2ème Chambre B, 30 janvier 2025 — 23/06524
Texte intégral
TRIBUNAL JUDICIAIRE D’EVRY-COURCOURONNES
MINUTE N° /2025
AUDIENCE DU 30 Janvier 2025 2EME CHAMBRE B AFFAIRE N° RG 23/06524 - N° Portalis DB3Q-W-B7H-POVH
JUGEMENT DE DIVORCE
AFFAIRE :
[Y] [M] [C] épouse [G]
C/
[X] [G]
Pièces délivrées
CCCFE le CCC le
PARTIE DEMANDERESSE :
Madame [Y] [M] [C] épouse [G] née le [Date naissance 3] 1963 à [Localité 9] [Localité 10] (MADAGASCAR) de nationalité Française, demeurant [Adresse 4]
représentée par Me Catherine DE KOUCHKOVSKY, avocat au barreau d’ESSONNE plaidant
PARTIE DEFENDERESSE :
Monsieur [X] [G] né le [Date naissance 5] 1960 à [Localité 10] (MADAGASCAR) de nationalité Francaise, demeurant [Adresse 6]
représenté par Me Agathe NERET, avocat au barreau d’ESSONNE plaidant
LE JUGE AUX AFFAIRES FAMILIALES :
Madame Samira REKIK, Juge en charge des affaires familiales
LE GREFFIER :
Madame Christelle MORETAIN, Greffier
EXPOSÉ DU LITIGE
Madame [Y], [M] [C] et Monsieur [X] [G] se sont mariés le [Date mariage 7] 1998 devant l’Officier de l’état civil de la Mairie de [Localité 10] (Madagascar), sans contrat de mariage préalable.
L’acte de mariage a été transcrit sur les actes français d’état civil le 19 mai 2004.
Deux enfants sont issus de leur union : - [S] [H], [L] [G], née le [Date naissance 1] 1999 à [Localité 10] (Madagascar), majeure, - [S] [B], [Z] [G], née le [Date naissance 2] 2001 à [Localité 10] (Madagascar), majeure.

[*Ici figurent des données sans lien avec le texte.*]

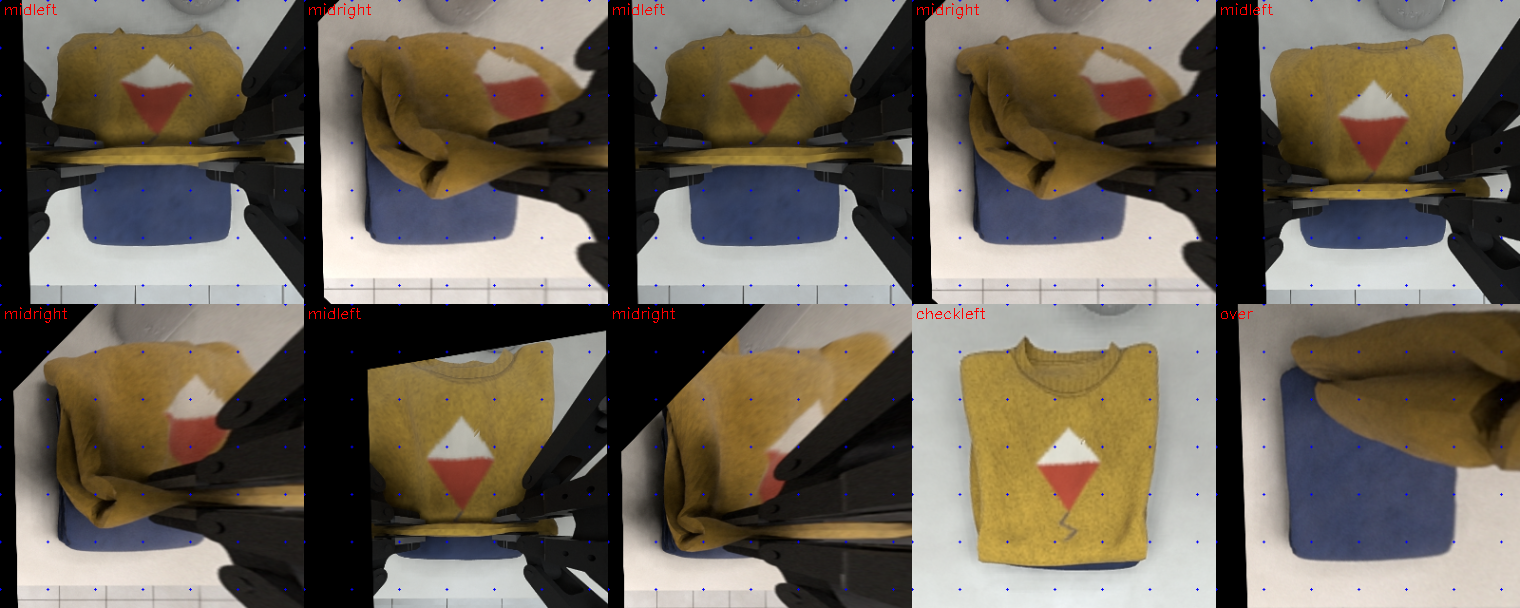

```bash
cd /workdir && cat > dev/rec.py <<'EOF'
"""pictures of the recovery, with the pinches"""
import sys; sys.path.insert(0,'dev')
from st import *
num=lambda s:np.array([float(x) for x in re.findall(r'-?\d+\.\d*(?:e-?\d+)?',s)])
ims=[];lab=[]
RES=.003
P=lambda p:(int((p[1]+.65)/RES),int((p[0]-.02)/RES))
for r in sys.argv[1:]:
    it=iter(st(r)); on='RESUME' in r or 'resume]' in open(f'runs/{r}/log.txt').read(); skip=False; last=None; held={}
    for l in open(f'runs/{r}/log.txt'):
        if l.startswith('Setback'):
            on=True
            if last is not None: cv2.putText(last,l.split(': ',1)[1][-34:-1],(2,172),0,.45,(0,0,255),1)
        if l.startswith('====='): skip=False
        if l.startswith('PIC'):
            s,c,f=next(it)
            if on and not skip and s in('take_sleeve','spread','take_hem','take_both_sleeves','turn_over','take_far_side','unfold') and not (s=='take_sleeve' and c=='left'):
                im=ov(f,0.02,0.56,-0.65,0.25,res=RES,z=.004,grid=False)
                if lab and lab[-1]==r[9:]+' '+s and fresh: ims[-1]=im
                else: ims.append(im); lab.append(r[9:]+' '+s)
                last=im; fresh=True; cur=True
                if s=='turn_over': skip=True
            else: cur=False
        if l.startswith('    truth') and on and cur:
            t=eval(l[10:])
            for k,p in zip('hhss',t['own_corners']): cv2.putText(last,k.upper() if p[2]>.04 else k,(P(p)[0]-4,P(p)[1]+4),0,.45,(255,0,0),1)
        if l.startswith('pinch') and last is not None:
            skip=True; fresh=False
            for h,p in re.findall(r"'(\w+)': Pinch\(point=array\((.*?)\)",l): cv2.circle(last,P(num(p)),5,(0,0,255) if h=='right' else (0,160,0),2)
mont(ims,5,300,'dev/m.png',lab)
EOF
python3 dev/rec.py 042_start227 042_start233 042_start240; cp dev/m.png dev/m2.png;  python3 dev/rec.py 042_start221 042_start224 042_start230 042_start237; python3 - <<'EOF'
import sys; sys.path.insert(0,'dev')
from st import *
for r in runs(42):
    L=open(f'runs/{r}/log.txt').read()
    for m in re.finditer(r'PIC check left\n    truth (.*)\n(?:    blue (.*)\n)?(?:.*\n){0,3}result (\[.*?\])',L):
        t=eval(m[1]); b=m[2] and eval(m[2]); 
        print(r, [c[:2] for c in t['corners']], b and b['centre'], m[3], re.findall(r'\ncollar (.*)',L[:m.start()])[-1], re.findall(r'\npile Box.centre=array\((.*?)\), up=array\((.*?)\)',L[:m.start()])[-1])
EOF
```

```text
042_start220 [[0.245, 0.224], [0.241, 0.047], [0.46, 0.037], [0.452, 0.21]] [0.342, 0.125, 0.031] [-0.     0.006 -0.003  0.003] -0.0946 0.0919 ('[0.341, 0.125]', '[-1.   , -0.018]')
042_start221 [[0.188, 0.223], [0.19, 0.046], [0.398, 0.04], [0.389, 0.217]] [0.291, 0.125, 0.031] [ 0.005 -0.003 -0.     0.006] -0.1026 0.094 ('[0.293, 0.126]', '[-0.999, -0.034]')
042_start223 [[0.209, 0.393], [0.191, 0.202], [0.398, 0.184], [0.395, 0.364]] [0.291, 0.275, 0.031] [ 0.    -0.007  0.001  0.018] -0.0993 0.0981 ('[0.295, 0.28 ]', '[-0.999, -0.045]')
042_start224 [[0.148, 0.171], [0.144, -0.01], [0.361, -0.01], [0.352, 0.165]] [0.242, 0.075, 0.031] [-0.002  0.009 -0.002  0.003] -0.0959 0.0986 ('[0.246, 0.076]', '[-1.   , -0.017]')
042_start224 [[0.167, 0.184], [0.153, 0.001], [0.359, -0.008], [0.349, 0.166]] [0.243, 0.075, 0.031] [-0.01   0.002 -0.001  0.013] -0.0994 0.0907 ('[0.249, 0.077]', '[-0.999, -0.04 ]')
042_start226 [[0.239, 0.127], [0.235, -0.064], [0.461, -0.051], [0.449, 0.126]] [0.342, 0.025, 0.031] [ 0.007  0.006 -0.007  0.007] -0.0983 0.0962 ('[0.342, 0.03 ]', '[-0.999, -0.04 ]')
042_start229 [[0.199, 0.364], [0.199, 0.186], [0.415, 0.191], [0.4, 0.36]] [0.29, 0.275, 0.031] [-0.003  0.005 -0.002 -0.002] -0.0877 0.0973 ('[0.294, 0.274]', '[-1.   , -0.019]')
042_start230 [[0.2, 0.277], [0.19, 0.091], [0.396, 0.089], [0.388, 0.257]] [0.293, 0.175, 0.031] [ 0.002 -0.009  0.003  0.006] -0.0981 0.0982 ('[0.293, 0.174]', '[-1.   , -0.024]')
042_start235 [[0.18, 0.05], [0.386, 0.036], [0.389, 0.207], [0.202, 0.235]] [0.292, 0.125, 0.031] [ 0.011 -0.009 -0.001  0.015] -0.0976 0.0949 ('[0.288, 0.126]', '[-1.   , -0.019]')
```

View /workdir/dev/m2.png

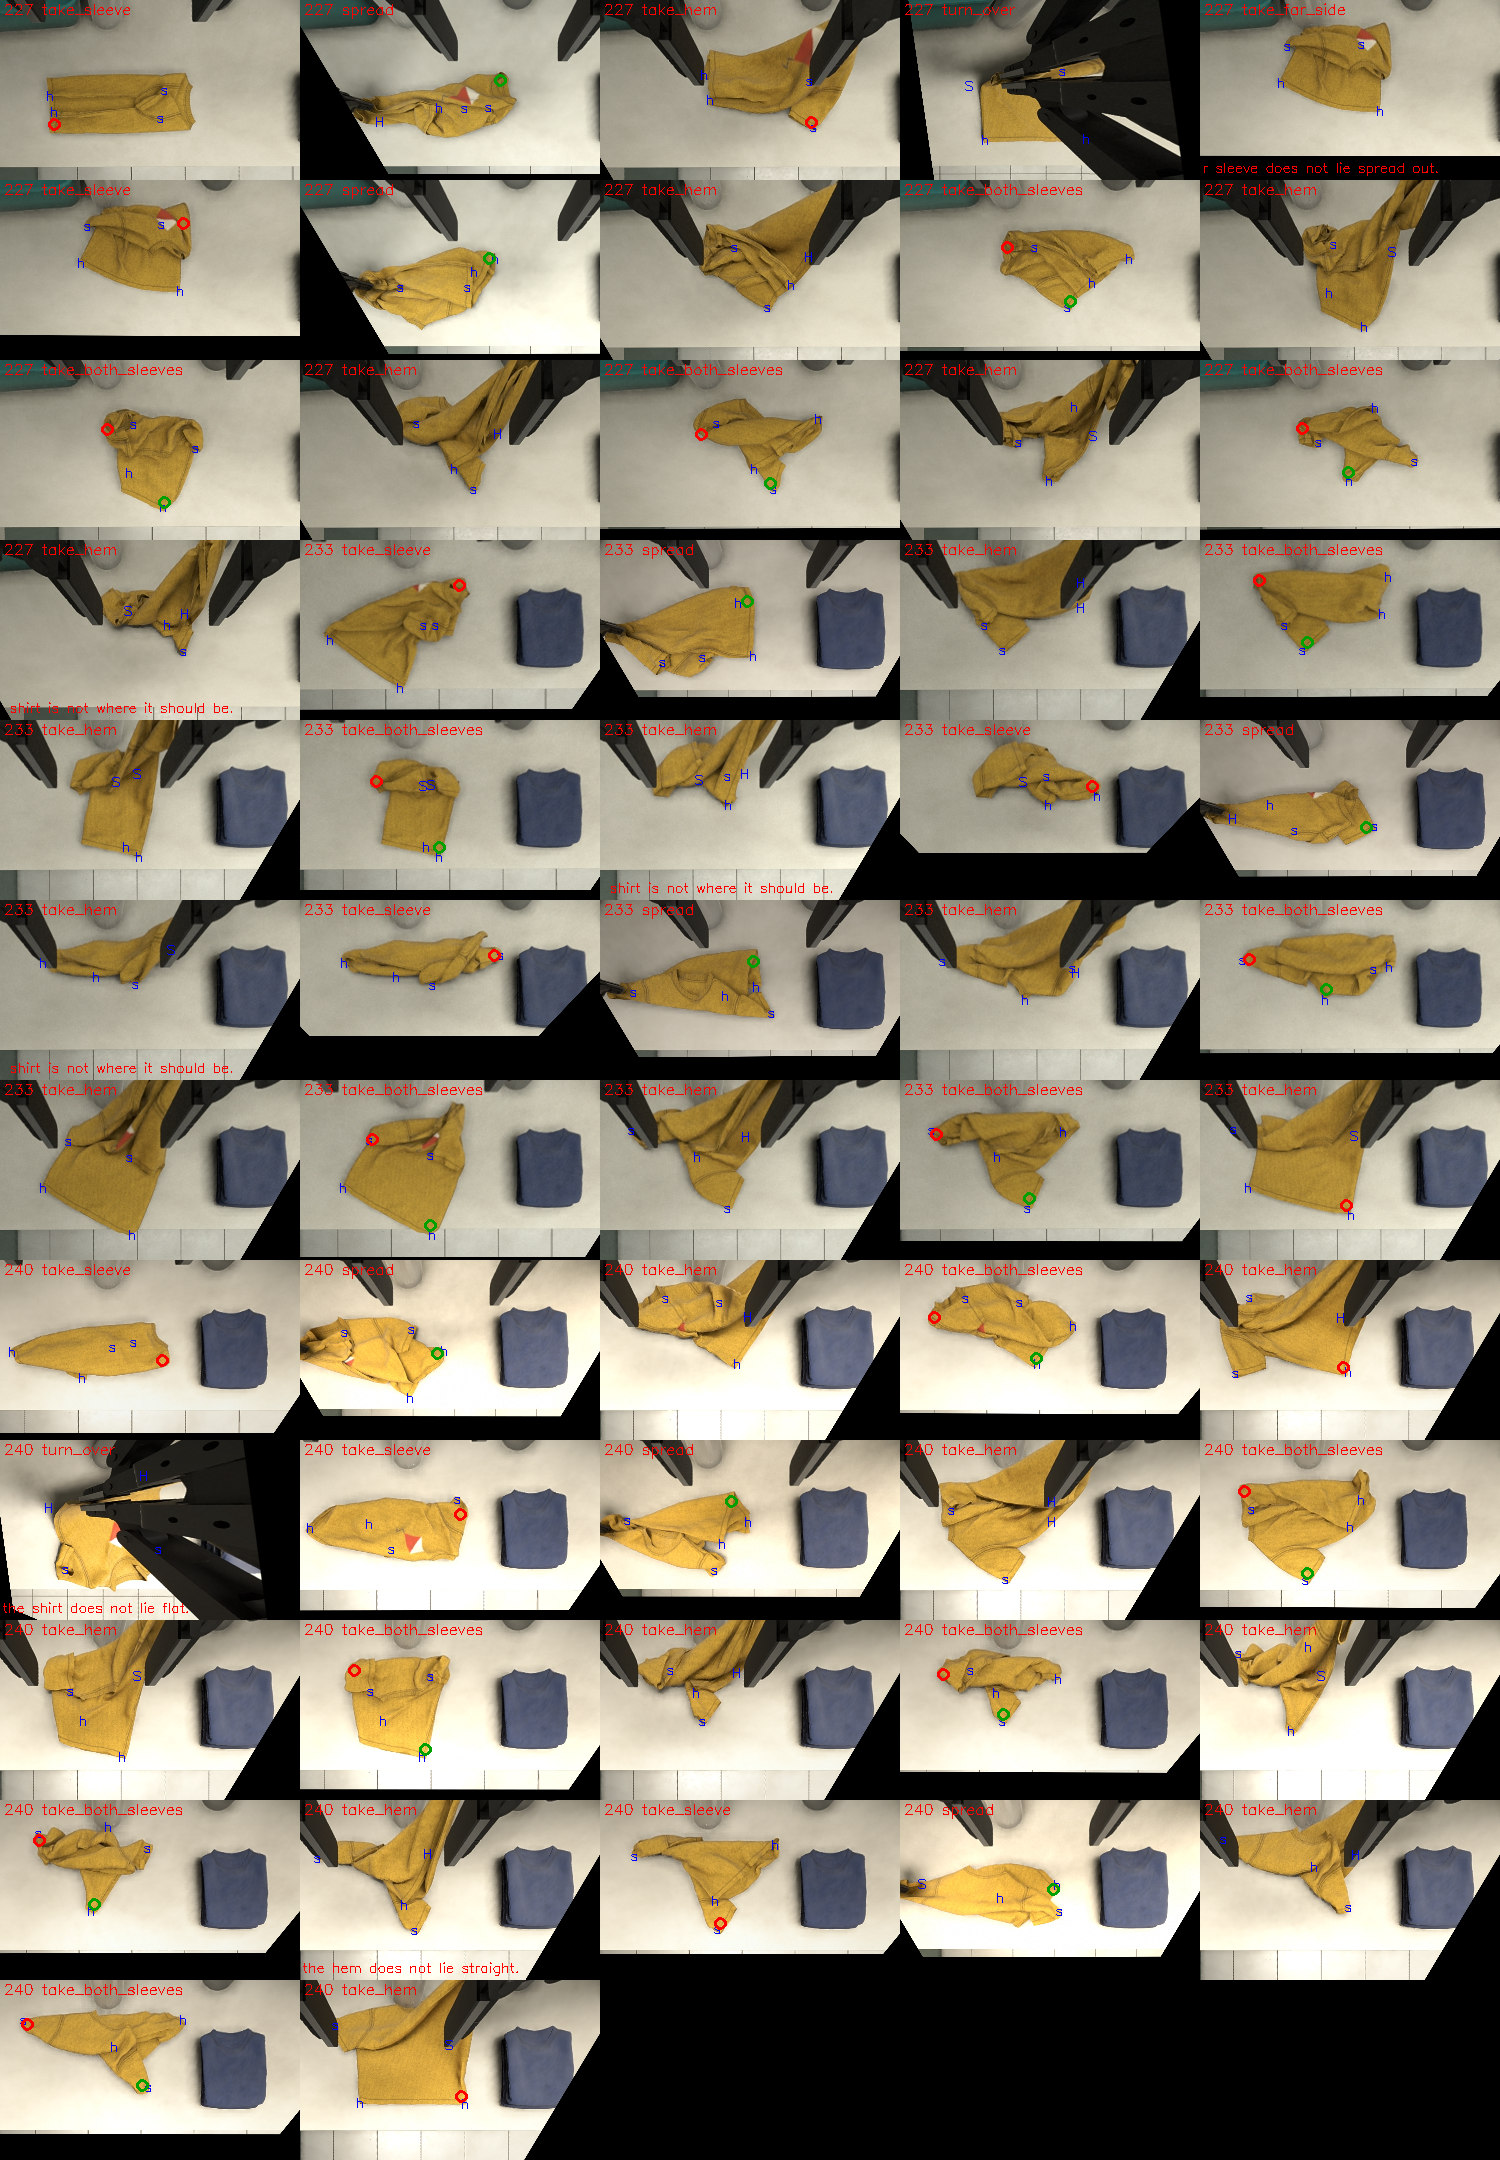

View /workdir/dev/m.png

Par acte de commissaire de justice remis à étude en date du 13 septembre 2023 et au greffe le 17 novembre 2023 par RPVA, Mme [Y] [C] a assigné M. [X] [G] en divorce devant le juge aux affaires familiales du Tribunal judiciaire d’Évry sur le fondement de l’article 237 du code civil.
L’affaire a été appelée à l’audience du 21 décembre 2023, à laquelle les parties ont été représentées par leur conseil.
A l’audience d’orientation, les époux ont accepté le principe de la rupture du mariage sans considération des faits à l’origine de celle-ci. Cette acceptation a été constaté dans un procès-verbal annexé à la présente ordonnance, signé par les époux, leurs avocats, le greffier et la juge.
Par ordonnance d’orientation et sur mesures provisoires du 1er février 2024, le juge aux affaires familiales du Tribunal judiciaire d’Évry a : «VU le procès-verbal annexé à la présente ordonnance, DISONS que les juridictions françaises sont compétentes et la loi française applicable au divorce et à la fixation des mesures provisoires, CONSTATONS que les époux acceptent le principe de la rupture du mariage sans considération des faits à l'origine de celle-ci, ANNEXONS à la présente ordonnance le procès-verbal constatant cette acceptation, RAPPELONS que leur acceptation n'est pas susceptible de rétractation, même par la voie de l'appel, Et statuant sur les mesures provisoires, Concernant les époux, CONSTATONS la résidence séparée des époux, ORDONNONS en tant que besoin que chacun des époux reprenne ses effets personnels, FAISONS défense à chacun d'eux de troubler son conjoint à sa résidence sinon l'autorisons à faire cesser le trouble par tous moyens de droit, même avec l'aide de la force publique si besoin est, Concernant [S] [B] : FIXONS à la somme de 80 euros (QUATRE VINGT EUROS) par mois, le montant de la pension alimentaire que doit verser Monsieur [X] [G] à Madame [Y] [C] ; (…) ».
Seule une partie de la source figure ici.